Sundays have been reserved for travel for Jaris McIntosh Jr., and his father, Jaris McIntosh Sr. They’d make the two-hour trek from Battle Creek, where young Jaris stars for Battle Creek Lakeview High School, to the east side of Detroit to attend the Sound Mind Sound Body weekly mentoring program.

“It was special, and it was well worth it,’’ said McIntosh Sr. “We had a lot of connections with fraternity brothers of mine and friends. We all kind of got together. Our sons had a lot of things in common as far as athletics and sports. Not only just the football. Every weekend over the summer, I was already coming to the east side for track meets.

“This was just another additive for the off-season in the winter.’’

The experience on the field and in the classroom has benefited young McIntosh, who is a 6-foot, 182-pound cornerback for the undefeated Lakeview squad. He’s ranked by 247 Sports as the 28th best junior in the state of Michigan.

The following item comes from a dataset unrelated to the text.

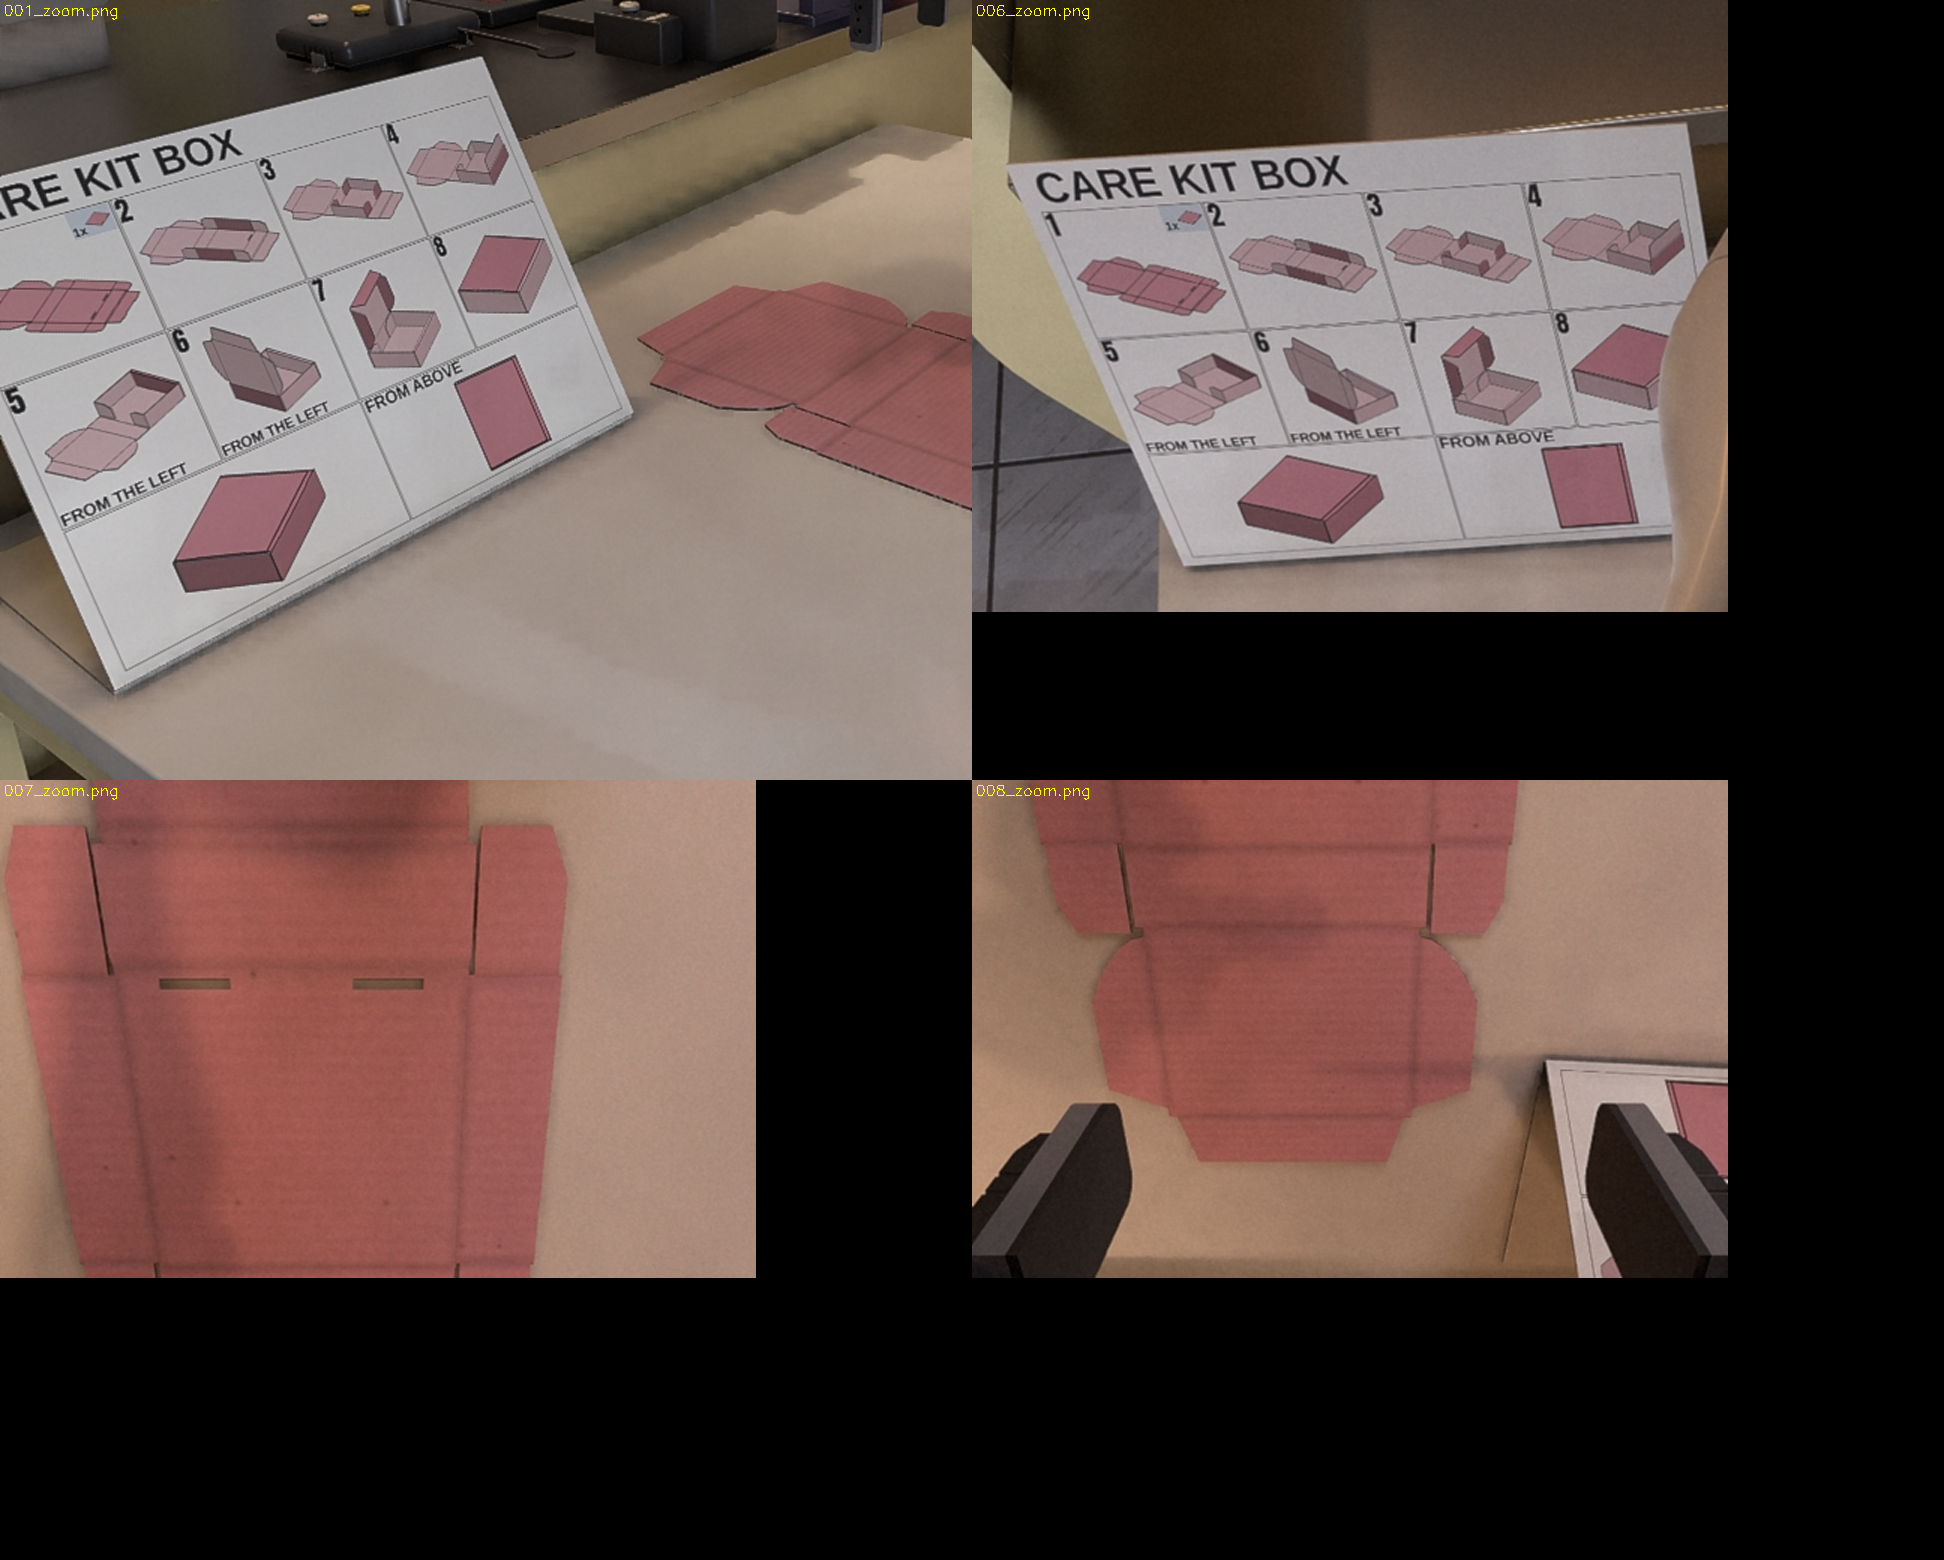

“I’ve been a part of Sound Mind Sound Body since the seventh-grade,’’ said McIntosh Jr. “So that’s four years. Every Sunday. It definitely takes work. I don’t dread it. It’s something I enjoy doing. I wanted to go to Detroit and have fun.

“It has helped me academically and helped me balance everything. It takes a lot. I have to figure out a routine and build time management. They have tutors and they help a lot. They help with SAT. They help you understand things.

“Athletically, it has taken my game to a whole different level. I like press coverage. That’s the best.’’

He has taken trips to Miami, Fla., and New Orleans with the organization and competed against some of the best players in the country. He said seeing another part of the country and visiting college campuses with SMSB has elevated his growth.

“It has helped me become confident being able to guard other people,’’ said McIntosh. “On the west side of the state I don’t have the same level of competition. I come over to the east side and the competition is better. It has shown me that I’m at the top.’’

To help the team’s offense, McIntosh plays running back. His love is in the defensive backfield. Shutting down one side of the field is his goal.

“That’s how a good corner is supposed to think,’’ said McIntosh. “I play running back for my school just to help them out, but at the next level I feel that I’ll be a better cornerback. I watch a lot of film and I try to anticipate when they’re going to pass. I try to always be ready for what’s coming.’’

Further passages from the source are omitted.